Tal fator das tendências “democráticas” visíveis na corrente deuteronomista só pode ser um produto dos sobreviventes do norte se os escribas do reino de Israel foram imediatamente trabalhar na corte de Jerusalém. Portanto, é necessária comprovação material extrabíblica para dar legitimidade a tal informação, pois, conforme afirmado anteriormente, qualquer tentativa de colocar a individualização da atividade literária antes do período helenístico é discrepante com a realidade.
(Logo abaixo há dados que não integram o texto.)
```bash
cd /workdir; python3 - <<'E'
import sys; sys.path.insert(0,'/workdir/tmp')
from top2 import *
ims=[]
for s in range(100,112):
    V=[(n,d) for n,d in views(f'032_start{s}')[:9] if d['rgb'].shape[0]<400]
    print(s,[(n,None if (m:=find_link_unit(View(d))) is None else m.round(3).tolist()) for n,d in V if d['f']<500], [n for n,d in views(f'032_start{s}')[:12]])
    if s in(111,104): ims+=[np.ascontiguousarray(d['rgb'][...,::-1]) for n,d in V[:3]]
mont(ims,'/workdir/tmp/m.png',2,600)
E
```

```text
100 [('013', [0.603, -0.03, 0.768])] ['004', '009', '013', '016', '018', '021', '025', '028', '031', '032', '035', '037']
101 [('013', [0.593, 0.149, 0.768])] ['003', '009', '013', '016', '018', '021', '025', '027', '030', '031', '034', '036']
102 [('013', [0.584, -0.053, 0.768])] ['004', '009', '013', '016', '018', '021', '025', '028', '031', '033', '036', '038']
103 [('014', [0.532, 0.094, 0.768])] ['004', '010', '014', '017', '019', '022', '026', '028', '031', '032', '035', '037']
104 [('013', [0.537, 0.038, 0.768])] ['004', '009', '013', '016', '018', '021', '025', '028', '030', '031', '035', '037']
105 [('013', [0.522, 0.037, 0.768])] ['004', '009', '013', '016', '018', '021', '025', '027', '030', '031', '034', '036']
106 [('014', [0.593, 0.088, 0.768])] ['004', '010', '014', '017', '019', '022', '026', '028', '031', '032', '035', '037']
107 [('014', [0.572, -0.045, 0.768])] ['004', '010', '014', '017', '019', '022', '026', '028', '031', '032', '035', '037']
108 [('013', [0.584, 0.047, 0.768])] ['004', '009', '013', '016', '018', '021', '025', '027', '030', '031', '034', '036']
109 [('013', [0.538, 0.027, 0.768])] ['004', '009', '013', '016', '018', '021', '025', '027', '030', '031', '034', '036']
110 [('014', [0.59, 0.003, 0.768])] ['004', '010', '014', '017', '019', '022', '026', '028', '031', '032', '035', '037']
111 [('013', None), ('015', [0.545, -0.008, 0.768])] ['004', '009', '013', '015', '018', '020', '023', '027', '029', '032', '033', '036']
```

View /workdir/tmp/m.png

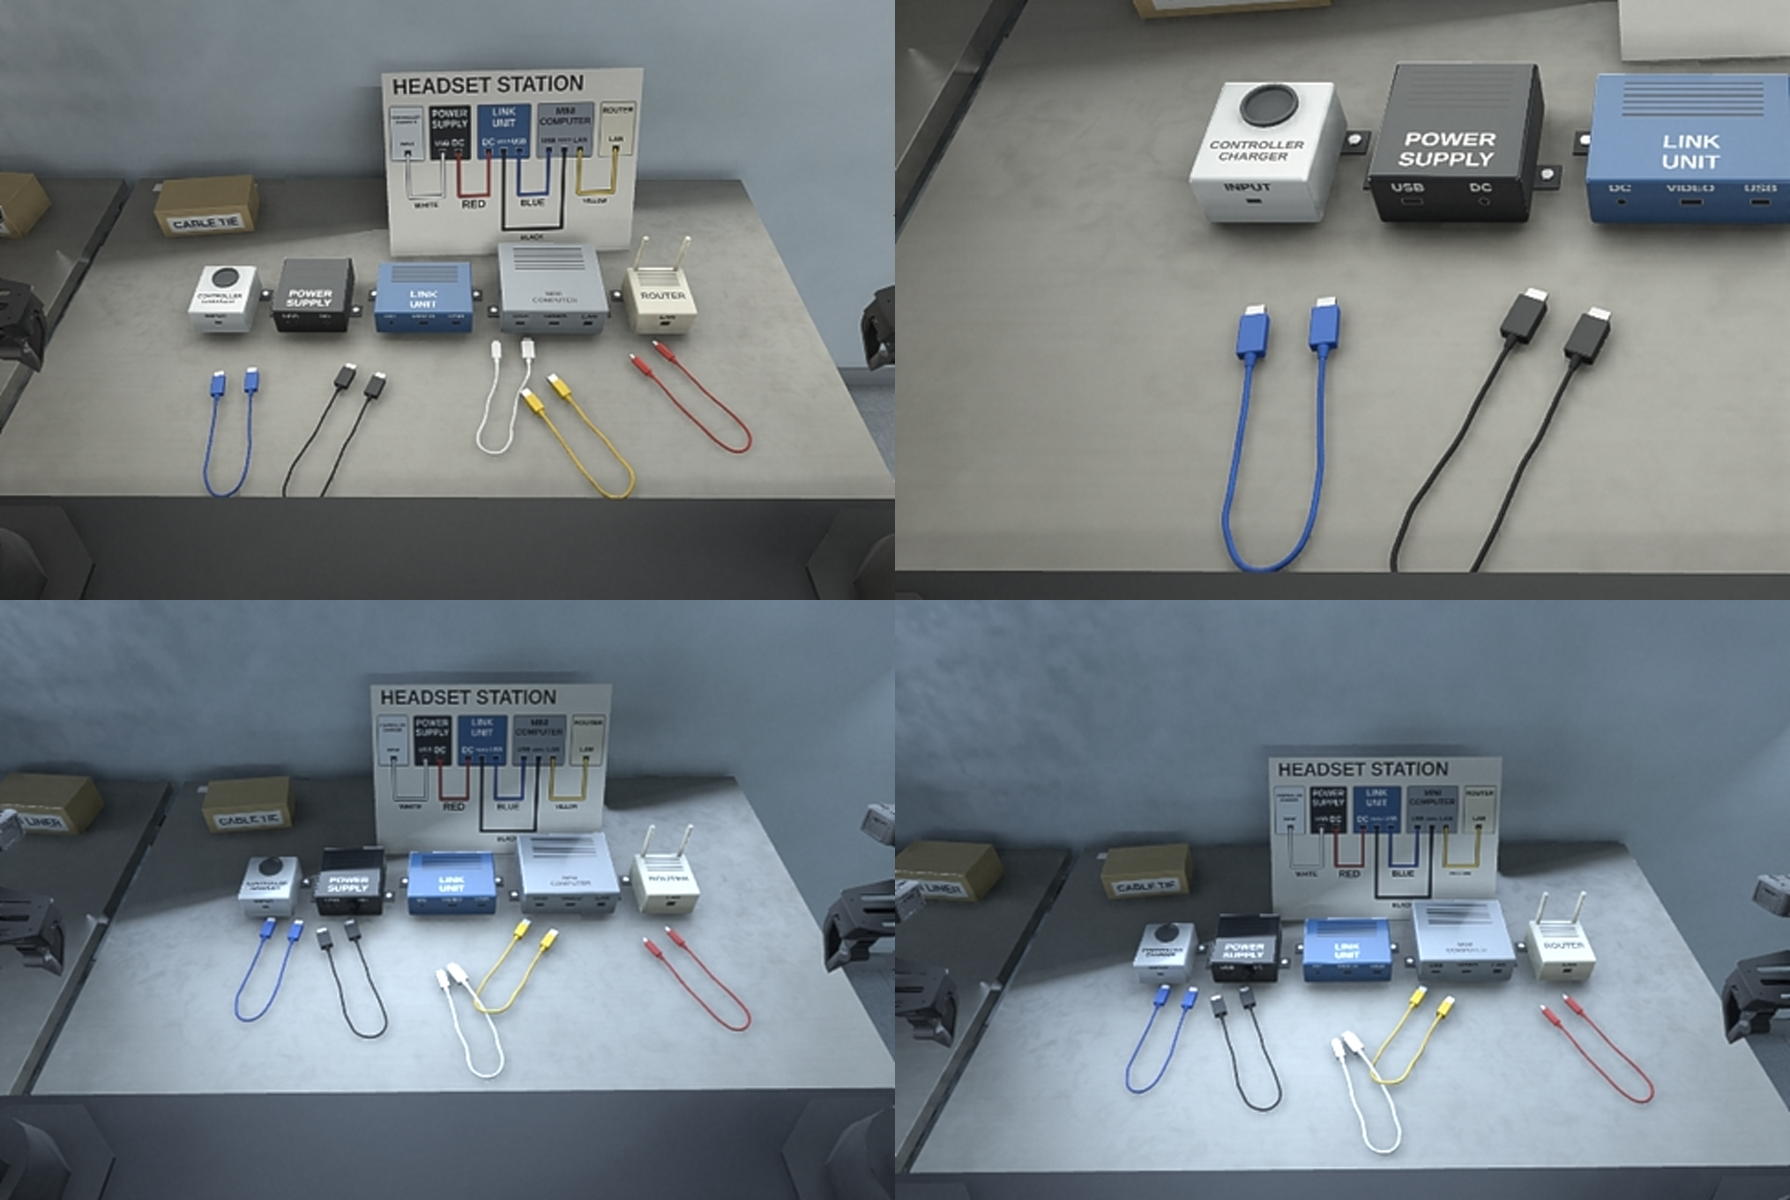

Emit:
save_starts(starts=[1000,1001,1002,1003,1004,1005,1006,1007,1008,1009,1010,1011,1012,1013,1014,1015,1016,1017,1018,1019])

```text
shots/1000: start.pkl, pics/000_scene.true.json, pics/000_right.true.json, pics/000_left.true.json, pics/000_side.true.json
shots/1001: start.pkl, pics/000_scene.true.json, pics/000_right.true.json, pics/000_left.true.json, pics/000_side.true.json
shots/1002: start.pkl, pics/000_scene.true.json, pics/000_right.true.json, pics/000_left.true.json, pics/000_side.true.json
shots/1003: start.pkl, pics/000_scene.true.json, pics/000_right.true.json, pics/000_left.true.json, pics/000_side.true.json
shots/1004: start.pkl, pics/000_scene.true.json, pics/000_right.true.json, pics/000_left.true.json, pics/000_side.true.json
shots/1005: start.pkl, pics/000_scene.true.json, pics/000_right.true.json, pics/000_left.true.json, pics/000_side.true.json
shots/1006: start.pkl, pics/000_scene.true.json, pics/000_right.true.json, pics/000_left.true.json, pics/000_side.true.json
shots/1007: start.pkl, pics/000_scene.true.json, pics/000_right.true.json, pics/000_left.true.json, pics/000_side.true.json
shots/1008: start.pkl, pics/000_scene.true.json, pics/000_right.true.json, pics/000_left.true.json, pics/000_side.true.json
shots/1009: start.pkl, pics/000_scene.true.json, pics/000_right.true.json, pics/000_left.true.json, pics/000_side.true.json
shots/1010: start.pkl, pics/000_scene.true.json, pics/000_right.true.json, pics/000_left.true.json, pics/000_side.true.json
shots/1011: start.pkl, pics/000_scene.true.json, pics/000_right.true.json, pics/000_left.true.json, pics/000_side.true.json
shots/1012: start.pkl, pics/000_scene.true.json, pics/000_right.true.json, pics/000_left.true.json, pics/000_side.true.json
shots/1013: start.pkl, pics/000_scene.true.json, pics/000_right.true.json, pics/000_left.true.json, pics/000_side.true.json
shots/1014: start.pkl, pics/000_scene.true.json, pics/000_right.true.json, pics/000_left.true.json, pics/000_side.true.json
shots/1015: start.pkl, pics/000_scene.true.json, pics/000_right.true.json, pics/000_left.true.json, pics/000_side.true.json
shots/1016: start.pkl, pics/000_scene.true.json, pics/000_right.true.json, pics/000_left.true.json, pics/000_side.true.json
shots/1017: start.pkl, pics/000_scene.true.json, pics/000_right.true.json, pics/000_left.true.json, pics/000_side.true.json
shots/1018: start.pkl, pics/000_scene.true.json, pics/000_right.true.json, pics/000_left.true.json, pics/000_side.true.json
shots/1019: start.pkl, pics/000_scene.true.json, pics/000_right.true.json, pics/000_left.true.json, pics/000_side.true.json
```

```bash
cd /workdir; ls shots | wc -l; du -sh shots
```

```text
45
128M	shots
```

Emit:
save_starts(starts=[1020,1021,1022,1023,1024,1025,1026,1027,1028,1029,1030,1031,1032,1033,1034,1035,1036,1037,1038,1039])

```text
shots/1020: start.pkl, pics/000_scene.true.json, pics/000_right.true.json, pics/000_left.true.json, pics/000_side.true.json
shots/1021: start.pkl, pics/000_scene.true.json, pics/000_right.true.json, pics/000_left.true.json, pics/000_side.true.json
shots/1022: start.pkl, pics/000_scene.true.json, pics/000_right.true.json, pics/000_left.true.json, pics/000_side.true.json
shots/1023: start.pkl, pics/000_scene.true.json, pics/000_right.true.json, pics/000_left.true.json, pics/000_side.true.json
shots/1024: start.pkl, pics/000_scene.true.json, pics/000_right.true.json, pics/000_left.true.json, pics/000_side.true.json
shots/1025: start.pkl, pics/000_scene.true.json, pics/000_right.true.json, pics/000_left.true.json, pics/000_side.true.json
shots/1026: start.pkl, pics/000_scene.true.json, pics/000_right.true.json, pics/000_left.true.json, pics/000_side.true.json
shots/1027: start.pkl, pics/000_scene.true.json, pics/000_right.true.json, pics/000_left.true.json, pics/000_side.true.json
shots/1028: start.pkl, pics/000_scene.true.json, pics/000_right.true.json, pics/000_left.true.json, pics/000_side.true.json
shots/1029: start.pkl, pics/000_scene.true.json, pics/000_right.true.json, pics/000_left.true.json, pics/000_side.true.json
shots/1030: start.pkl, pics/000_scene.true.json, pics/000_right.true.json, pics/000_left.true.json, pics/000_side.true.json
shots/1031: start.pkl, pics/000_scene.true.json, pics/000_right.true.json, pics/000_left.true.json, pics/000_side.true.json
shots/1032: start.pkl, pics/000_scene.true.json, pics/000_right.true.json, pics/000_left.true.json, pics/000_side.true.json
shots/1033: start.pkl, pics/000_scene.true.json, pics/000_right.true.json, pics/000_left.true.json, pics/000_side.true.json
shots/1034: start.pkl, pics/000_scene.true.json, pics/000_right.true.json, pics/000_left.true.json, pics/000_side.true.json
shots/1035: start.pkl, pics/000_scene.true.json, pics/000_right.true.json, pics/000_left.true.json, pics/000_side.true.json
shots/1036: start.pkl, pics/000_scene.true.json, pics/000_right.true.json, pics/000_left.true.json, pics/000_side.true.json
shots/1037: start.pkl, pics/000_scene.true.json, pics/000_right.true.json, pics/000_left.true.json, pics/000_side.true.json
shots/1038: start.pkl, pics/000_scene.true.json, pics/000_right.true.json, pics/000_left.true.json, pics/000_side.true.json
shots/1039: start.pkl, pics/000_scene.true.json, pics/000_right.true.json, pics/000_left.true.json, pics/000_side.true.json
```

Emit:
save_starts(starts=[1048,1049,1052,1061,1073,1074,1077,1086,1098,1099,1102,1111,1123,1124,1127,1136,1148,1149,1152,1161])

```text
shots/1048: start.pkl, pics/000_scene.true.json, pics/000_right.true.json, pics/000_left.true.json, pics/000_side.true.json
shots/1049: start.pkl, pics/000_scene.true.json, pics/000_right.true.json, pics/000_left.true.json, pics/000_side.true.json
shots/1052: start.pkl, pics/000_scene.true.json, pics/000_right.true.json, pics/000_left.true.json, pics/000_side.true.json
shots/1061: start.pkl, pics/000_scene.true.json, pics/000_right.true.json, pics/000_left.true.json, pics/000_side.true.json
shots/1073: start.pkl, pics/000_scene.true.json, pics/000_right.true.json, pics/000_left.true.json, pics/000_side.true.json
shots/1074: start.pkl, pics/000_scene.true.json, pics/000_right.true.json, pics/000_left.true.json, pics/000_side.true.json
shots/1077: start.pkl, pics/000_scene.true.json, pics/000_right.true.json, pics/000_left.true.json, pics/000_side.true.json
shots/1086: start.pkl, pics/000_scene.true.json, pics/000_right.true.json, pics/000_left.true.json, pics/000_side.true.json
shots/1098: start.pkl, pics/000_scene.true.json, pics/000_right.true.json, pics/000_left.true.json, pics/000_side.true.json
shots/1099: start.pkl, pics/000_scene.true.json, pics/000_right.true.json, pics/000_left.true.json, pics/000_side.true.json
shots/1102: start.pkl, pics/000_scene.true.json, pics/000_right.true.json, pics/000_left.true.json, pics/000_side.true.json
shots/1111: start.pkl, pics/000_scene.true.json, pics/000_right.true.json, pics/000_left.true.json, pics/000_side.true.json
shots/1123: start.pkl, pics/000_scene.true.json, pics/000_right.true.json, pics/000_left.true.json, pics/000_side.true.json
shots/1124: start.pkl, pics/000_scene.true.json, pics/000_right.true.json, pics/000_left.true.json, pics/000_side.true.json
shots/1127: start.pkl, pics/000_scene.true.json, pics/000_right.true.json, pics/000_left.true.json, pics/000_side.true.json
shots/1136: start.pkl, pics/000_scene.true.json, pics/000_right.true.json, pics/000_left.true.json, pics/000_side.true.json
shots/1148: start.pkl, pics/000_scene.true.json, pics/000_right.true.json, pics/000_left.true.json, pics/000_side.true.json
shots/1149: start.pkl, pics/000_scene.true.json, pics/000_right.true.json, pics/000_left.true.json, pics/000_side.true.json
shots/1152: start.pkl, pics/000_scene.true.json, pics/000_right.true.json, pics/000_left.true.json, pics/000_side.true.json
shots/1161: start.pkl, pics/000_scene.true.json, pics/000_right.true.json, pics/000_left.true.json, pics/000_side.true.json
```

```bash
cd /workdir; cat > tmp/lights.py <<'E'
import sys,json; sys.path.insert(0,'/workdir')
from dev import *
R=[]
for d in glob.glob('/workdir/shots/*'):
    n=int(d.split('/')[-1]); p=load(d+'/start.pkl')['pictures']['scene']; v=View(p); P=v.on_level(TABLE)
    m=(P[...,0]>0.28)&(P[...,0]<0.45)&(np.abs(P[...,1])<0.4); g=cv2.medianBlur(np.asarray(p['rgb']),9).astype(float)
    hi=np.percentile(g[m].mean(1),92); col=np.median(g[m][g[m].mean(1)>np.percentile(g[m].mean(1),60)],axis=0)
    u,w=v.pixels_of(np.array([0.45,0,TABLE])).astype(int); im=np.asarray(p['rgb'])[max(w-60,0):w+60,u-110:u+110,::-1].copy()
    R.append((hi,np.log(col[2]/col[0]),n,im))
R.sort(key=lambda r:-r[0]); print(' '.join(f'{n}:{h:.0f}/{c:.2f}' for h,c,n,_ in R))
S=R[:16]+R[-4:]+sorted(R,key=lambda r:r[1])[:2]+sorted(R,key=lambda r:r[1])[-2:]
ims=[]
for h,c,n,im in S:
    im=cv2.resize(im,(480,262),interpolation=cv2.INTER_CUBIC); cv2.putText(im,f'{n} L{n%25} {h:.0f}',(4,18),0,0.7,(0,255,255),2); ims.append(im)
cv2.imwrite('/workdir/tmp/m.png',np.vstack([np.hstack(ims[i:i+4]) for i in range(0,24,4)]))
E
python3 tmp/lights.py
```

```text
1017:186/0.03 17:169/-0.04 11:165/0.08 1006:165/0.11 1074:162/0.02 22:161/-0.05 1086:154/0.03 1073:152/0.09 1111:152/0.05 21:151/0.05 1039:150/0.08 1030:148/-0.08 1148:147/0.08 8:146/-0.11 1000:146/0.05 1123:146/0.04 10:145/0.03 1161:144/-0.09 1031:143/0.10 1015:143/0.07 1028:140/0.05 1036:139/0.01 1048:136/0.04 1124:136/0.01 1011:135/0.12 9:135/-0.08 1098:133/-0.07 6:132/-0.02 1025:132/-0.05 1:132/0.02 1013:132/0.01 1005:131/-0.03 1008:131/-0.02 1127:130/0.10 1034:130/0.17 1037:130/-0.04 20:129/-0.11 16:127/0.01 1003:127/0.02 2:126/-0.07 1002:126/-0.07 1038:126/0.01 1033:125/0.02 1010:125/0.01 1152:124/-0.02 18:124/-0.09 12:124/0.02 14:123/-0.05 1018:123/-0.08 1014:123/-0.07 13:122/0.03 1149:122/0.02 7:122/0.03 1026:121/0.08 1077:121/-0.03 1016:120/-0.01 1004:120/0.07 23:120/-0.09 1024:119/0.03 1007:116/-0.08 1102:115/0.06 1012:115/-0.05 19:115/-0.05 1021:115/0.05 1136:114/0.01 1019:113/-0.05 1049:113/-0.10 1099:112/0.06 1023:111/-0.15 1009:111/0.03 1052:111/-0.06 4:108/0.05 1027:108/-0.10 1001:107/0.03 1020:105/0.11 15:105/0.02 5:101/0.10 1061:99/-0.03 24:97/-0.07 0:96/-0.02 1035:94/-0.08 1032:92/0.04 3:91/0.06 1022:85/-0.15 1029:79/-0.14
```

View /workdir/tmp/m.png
De acordo o estudioso126, uma vez instituída, a realeza é legítima, e sobre o primeiro rei Saul, acumulam-se todos os tipos de legitimação possíveis e imagináveis por ele ser o escolhido de Yahweh, ungido por Samuel, aclamado pelo povo, e ovacionado pelo exército. Contudo, reforça o autor, como as tradições historiográficas relativas a Saul tinham recebido bem cedo uma conotação negativa (e sem remédio na visão de Liverani) por parte das intervenções filodavídicas, a trajetória da realeza segundo o Deuteronomista (e depois, segundo o Cronista) se inicia com Davi e continua até o exílio.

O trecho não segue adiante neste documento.